Em tempos difíceis, criar espaços de enfrentamento é resistência ao fascismo

Paula Maciulevicius | 04/09/2016 10:25
A bandeira arco-íris com suas diferentes cores simbolizam a diversidade na comunidade homossexual. (Foto: Benson Kua/CC BY-SA 2.0/Wikimedia Commons)
A bandeira arco-íris com suas diferentes cores simbolizam a diversidade na comunidade homossexual. (Foto: Benson Kua/CC BY-SA 2.0/Wikimedia Commons)

Na última sexta-feira, o Grupo de Pesquisa em Gênero, Sexualidade e Diferenças, Imprópria, da UFMS, trouxe a Campo Grande a professora Simone Becker, da UFGD, para a aula inaugural do curso "Democracia, Gênero, Sexualidade e Diferenças". A palestra foi uma verdadeira aula sobre como resistir em tempos em que o diálogo é quase impossível.

Graduada em Direito, mestre e doutora em Antropologia Social, Simone é pesquisadora nos temas sexualidade, gênero, raça e etnia. O curso é um projeto de extensão que envolve acadêmicos de fora da Universidade e diferentes grupos da sociedade que vão contar em encontros, experiências e também suas pesquisas, para no final, escreverem projetos de atuação em diferentes comunidades a partir do tema: democracia, gênero, sexualidade e diferenças.

Um dos coordenadores do curso, professor Tiago Duque, explica que o objetivo é tornar público o conhecimento científico sobre o assunto.

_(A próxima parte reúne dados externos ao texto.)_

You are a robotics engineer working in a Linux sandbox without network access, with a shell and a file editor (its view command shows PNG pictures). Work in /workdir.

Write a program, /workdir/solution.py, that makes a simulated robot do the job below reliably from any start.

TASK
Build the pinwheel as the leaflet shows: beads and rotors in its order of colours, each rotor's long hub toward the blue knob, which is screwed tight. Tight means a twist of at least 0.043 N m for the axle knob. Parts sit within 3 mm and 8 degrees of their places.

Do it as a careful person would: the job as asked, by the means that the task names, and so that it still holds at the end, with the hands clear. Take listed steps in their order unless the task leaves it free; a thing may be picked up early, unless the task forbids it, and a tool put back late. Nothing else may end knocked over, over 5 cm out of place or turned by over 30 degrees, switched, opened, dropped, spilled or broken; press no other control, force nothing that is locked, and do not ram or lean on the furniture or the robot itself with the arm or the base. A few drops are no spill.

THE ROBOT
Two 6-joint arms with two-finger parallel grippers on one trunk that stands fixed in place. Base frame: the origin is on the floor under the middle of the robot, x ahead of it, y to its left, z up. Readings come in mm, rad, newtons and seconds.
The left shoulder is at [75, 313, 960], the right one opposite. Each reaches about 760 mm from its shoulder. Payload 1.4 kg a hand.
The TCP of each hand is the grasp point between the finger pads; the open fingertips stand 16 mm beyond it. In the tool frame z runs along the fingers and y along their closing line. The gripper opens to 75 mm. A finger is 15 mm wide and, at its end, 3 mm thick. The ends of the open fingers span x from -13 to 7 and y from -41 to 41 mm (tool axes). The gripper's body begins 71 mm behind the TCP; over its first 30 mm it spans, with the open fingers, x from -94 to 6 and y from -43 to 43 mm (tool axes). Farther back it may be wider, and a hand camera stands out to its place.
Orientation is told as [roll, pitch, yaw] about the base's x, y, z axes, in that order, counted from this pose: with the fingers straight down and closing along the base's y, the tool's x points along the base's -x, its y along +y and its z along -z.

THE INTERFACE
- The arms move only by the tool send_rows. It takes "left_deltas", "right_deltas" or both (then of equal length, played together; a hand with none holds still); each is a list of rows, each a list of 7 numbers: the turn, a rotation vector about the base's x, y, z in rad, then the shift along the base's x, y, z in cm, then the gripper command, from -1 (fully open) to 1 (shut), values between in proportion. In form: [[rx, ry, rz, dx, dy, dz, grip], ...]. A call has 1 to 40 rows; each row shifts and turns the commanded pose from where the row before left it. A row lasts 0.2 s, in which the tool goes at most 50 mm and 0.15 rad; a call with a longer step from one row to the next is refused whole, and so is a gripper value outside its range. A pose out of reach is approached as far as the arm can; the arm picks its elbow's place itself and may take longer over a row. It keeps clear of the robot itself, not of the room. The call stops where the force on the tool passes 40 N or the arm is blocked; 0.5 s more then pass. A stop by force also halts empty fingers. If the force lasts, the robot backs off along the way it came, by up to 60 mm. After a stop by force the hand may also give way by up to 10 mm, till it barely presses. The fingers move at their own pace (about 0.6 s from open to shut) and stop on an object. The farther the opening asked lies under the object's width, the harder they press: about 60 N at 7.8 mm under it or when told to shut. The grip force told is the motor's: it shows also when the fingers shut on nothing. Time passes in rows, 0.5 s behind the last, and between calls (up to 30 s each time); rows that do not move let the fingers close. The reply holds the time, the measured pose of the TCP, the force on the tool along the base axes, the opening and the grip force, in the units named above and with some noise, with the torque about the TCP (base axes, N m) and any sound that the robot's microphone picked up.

Simone Becker esteve na Capital para a aula inaugural do curso "Democracia, Gênero, Sexualidade e Diferenças", projeto de extensão da UFMS.
Simone Becker esteve na Capital para a aula inaugural do curso "Democracia, Gênero, Sexualidade e Diferenças", projeto de extensão da UFMS.

"A gente percebe que os debates têm pouca fundamentação sobre o que está sendo produzido e o objetivo é juntar forças para potencializar, porque a corrente é muito forte e tende a ficar mais forte ainda. A gente quer produzir um movimento bem informado, crítico, criativo e bem fundamentado, porque a corrente mesmo é muito autoritária e pouco conhecedora desse tema", ressalta. 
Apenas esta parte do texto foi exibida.